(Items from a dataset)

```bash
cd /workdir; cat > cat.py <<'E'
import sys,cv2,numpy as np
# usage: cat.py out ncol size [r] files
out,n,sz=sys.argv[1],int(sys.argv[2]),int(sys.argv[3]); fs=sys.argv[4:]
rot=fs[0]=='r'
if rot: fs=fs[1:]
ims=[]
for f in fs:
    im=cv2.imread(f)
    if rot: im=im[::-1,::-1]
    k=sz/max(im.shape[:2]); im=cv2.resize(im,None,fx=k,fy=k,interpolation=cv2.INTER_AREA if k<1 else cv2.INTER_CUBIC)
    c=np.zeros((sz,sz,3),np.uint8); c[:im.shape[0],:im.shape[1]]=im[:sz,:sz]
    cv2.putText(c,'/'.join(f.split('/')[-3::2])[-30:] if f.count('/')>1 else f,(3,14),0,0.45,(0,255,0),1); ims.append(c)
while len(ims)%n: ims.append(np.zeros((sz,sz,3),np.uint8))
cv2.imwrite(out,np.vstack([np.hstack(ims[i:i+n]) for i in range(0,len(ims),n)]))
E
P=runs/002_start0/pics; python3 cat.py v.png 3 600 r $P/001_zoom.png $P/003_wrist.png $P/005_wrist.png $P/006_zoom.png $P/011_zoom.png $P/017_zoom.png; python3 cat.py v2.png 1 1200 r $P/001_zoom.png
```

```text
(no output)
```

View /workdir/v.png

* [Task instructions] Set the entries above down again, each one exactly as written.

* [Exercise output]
```bash
cd /workdir; cat > cat.py <<'E'
import sys,cv2,numpy as np
# usage: cat.py out ncol size [r] files
out,n,sz=sys.argv[1],int(sys.argv[2]),int(sys.argv[3]); fs=sys.argv[4:]
rot=fs[0]=='r'
if rot: fs=fs[1:]
ims=[]
for f in fs:
    im=cv2.imread(f)
    if rot: im=im[::-1,::-1]
    k=sz/max(im.shape[:2]); im=cv2.resize(im,None,fx=k,fy=k,interpolation=cv2.INTER_AREA if k<1 else cv2.INTER_CUBIC)
    c=np.zeros((sz,sz,3),np.uint8); c[:im.shape[0],:im.shape[1]]=im[:sz,:sz]
    cv2.putText(c,'/'.join(f.split('/')[-3::2])[-30:] if f.count('/')>1 else f,(3,14),0,0.45,(0,255,0),1); ims.append(c)
while len(ims)%n: ims.append(np.zeros((sz,sz,3),np.uint8))
cv2.imwrite(out,np.vstack([np.hstack(ims[i:i+n]) for i in range(0,len(ims),n)]))
E
P=runs/002_start0/pics; python3 cat.py v.png 3 600 r $P/001_zoom.png $P/003_wrist.png $P/005_wrist.png $P/006_zoom.png $P/011_zoom.png $P/017_zoom.png; python3 cat.py v2.png 1 1200 r $P/001_zoom.png
```

```text
(no output)
```

View /workdir/v.png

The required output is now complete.